AdaptBit-HD: Adaptive Model Bitwidth for Hyperdimensional Computing

Abstract

Brain-inspired Hyperdimensional (HD) computing is a novel computing paradigm emulating the neuron’s activity in high-dimensional space. The first step in HD computing is to map each data point into high-dimensional space (e.g., 10,000). This poses several problems. For instance, the size of the data can explode and all subsequent operations need to be performed in parallel in D = 10,000 dimensions. Prior work alleviated this issue with model quantization. The HVs could then be stored in less space than the original data and lower bitwidth operations can be used to save energy. However, prior work quantized all samples to the same bitwidth. We propose, AdaptBit-HD, an Adaptive Model Bitwidth Architecture for accelerating HD Computing. AdaptBit-HD operates on the bits of the quantized model one bit at a time to save energy when fewer bits can be used to find the correct class.
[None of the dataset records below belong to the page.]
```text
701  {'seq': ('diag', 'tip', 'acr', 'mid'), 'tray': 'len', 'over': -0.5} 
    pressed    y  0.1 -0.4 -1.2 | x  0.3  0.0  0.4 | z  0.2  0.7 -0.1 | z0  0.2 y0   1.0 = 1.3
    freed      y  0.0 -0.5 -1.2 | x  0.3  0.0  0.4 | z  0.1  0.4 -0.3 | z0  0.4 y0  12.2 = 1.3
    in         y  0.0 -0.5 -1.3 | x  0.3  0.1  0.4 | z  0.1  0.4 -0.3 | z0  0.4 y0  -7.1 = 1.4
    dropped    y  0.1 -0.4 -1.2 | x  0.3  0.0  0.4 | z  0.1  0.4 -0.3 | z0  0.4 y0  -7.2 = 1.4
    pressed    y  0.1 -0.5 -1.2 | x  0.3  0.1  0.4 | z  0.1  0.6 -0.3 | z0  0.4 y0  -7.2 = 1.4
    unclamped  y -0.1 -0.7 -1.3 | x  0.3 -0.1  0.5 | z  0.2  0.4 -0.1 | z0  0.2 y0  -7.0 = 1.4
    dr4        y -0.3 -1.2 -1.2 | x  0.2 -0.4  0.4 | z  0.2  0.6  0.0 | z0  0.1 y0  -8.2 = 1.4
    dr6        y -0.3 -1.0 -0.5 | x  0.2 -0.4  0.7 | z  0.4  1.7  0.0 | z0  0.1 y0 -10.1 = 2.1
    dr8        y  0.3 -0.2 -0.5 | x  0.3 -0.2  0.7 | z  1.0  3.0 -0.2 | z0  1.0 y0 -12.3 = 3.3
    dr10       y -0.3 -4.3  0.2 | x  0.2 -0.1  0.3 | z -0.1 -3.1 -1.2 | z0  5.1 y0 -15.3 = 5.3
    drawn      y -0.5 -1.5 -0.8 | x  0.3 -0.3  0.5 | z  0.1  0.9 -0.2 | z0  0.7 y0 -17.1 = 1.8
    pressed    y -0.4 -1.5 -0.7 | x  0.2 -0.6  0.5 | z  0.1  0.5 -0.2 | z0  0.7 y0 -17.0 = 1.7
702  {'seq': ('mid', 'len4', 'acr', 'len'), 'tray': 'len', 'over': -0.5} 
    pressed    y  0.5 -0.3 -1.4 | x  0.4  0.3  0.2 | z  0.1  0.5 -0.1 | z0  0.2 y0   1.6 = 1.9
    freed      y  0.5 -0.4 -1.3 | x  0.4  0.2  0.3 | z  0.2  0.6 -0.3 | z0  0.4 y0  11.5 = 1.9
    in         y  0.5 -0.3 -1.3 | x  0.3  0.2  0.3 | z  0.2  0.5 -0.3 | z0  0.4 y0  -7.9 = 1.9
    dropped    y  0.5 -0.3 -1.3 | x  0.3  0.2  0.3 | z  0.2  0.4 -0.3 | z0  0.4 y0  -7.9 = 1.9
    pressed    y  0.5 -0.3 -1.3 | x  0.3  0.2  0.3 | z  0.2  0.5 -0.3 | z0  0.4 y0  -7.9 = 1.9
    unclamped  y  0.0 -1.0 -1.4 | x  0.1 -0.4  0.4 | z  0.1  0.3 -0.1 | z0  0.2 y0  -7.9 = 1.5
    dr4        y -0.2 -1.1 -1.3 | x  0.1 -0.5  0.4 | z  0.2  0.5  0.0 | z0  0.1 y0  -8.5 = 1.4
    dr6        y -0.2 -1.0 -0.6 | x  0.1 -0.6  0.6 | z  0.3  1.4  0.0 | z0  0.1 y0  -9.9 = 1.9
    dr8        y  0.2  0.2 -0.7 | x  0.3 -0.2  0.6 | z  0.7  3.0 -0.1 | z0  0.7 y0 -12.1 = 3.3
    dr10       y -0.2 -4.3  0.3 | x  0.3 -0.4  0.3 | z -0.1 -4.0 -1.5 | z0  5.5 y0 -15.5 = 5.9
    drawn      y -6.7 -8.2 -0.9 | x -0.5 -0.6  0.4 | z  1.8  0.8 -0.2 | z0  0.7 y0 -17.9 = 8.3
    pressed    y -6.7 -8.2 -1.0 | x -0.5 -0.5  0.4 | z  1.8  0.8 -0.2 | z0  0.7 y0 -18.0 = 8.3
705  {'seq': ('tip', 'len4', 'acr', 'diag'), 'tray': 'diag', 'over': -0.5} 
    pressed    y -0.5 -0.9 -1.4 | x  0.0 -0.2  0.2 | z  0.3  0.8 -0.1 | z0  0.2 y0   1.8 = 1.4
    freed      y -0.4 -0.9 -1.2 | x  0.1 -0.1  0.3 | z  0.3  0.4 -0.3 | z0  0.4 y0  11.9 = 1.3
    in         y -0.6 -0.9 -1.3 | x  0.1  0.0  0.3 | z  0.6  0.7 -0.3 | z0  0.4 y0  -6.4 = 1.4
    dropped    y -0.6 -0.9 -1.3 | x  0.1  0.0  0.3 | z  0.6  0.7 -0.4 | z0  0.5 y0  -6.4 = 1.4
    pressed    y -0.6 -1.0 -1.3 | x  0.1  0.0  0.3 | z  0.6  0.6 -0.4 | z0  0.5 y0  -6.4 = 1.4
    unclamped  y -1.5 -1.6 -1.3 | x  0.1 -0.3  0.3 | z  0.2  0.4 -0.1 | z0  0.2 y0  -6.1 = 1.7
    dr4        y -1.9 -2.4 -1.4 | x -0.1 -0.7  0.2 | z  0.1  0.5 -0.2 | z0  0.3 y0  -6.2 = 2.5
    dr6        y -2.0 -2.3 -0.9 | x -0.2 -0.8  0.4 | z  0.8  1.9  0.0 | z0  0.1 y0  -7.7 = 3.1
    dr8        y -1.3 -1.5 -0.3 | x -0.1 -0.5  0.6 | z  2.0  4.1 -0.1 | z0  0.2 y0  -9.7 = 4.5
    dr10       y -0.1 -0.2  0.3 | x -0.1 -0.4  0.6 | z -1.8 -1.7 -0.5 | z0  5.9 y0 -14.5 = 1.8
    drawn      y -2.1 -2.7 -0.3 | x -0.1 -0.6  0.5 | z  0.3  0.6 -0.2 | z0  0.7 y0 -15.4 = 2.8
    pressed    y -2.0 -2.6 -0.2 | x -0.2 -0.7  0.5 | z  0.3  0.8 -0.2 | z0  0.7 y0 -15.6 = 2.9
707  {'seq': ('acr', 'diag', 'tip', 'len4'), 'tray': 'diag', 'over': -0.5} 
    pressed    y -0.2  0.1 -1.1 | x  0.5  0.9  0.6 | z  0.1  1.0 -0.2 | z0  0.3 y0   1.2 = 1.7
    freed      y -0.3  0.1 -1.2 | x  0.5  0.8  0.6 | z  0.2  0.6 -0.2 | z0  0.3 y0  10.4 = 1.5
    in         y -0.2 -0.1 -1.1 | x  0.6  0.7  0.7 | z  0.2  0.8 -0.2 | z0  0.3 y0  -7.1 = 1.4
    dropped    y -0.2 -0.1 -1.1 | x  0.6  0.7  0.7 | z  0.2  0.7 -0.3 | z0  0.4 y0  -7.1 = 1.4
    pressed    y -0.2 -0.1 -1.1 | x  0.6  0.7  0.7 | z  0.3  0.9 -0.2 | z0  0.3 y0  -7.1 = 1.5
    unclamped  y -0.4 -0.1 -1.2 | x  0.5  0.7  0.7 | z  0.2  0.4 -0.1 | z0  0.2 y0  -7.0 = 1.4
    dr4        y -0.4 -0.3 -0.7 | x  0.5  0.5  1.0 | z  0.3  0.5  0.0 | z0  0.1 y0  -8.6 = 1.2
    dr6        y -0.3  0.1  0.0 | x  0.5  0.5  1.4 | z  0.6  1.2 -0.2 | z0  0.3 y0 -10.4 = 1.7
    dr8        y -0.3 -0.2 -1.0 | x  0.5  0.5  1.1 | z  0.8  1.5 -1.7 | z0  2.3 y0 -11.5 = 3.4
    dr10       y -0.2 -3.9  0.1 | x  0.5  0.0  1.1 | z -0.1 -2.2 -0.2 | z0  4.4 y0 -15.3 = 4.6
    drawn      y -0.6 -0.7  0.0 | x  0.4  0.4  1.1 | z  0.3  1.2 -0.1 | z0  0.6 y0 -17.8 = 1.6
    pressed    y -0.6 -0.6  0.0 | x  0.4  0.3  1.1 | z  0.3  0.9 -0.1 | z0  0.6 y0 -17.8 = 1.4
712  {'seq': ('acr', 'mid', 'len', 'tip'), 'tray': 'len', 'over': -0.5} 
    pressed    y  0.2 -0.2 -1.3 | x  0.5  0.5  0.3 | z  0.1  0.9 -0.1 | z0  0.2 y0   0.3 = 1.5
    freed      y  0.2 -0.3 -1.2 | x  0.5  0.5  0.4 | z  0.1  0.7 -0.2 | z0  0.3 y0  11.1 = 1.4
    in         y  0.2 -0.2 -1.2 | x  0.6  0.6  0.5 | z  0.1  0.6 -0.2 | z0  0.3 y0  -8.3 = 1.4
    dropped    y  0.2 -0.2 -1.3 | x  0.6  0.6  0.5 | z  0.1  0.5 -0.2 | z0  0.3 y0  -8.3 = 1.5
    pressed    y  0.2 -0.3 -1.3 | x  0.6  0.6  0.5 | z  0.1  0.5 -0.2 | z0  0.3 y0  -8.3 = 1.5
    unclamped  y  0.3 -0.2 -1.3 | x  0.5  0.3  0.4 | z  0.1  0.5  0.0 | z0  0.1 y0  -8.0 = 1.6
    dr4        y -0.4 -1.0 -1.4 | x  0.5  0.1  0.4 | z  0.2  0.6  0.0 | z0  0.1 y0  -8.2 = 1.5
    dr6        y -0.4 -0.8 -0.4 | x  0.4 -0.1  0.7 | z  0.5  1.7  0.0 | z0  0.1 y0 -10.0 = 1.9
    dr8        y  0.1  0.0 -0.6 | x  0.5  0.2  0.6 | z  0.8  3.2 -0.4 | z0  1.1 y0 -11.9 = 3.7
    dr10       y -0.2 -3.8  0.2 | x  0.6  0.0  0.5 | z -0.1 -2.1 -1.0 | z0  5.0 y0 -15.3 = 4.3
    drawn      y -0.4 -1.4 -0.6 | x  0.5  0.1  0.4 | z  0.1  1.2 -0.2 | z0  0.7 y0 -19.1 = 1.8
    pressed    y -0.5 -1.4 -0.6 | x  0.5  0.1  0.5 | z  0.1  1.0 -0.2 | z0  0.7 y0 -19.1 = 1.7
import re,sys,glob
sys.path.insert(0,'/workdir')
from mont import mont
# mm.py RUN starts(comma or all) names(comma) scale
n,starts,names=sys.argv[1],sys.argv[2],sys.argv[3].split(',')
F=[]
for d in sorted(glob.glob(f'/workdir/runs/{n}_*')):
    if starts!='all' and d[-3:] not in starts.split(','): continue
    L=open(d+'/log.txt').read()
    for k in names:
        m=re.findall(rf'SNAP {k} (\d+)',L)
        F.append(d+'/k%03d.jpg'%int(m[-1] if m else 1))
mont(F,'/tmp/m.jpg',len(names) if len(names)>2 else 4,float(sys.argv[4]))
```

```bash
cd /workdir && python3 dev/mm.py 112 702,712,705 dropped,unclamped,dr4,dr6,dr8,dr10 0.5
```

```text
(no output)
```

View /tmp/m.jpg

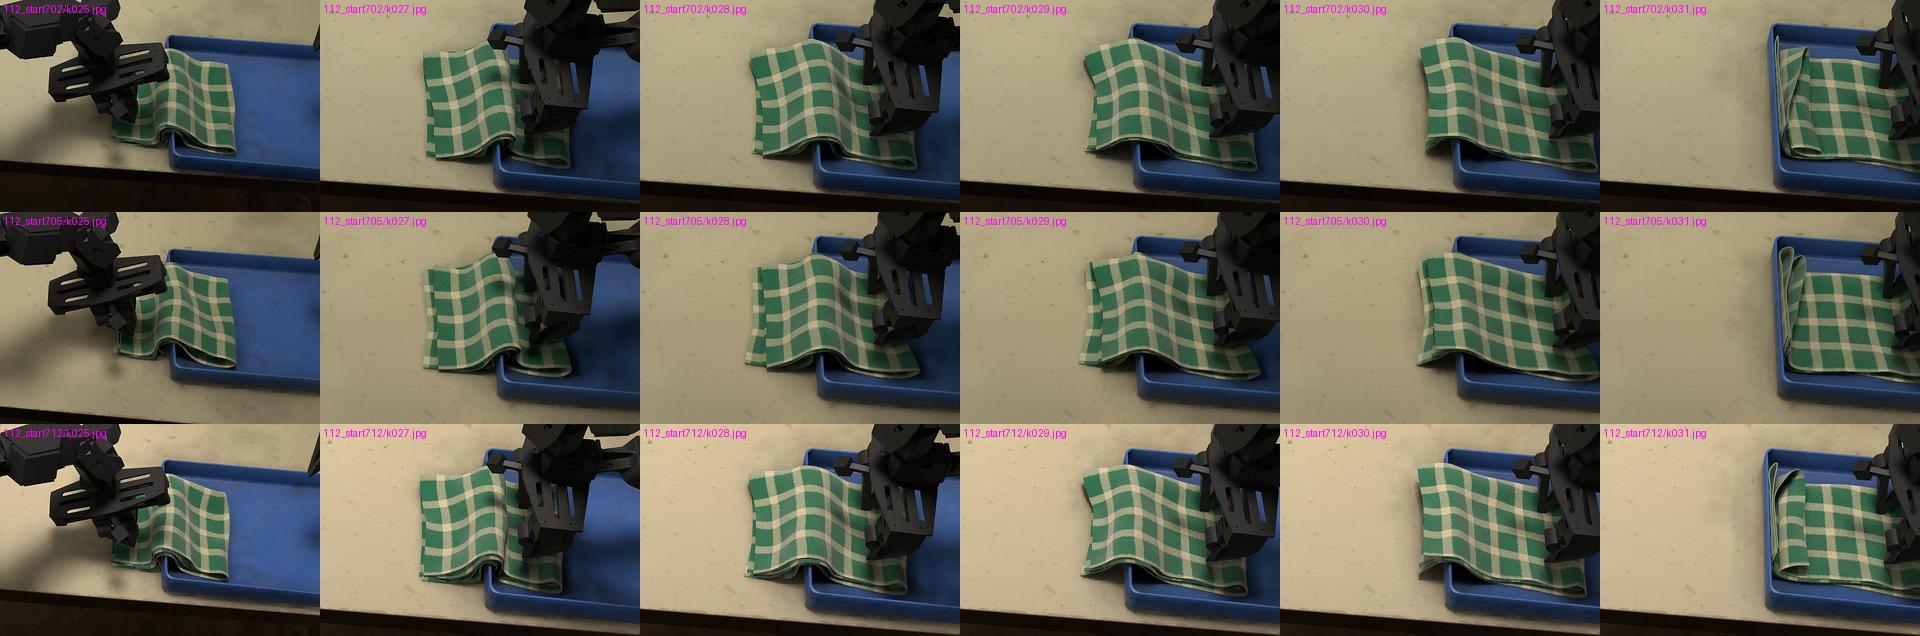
With AdaptBit-HD, we can achieve both high accuracy by utilizing all the bits when necessary and high energy efficiency by terminating execution at lower bits when our design is confident in the output. We additionally design an endto-end FPGA accelerator for AdaptBit-HD. Compared to 16-bit models, AdaptBit-HD is 14× more energy efficient and compared to binary models, AdaptBit-HD is 1.1% more accurate, which is comparable in accuracy to 16-bit models. This demonstrates that AdaptBit-HD is able to achieve the accuracy of full precision models, with the energy efficiency of binary models.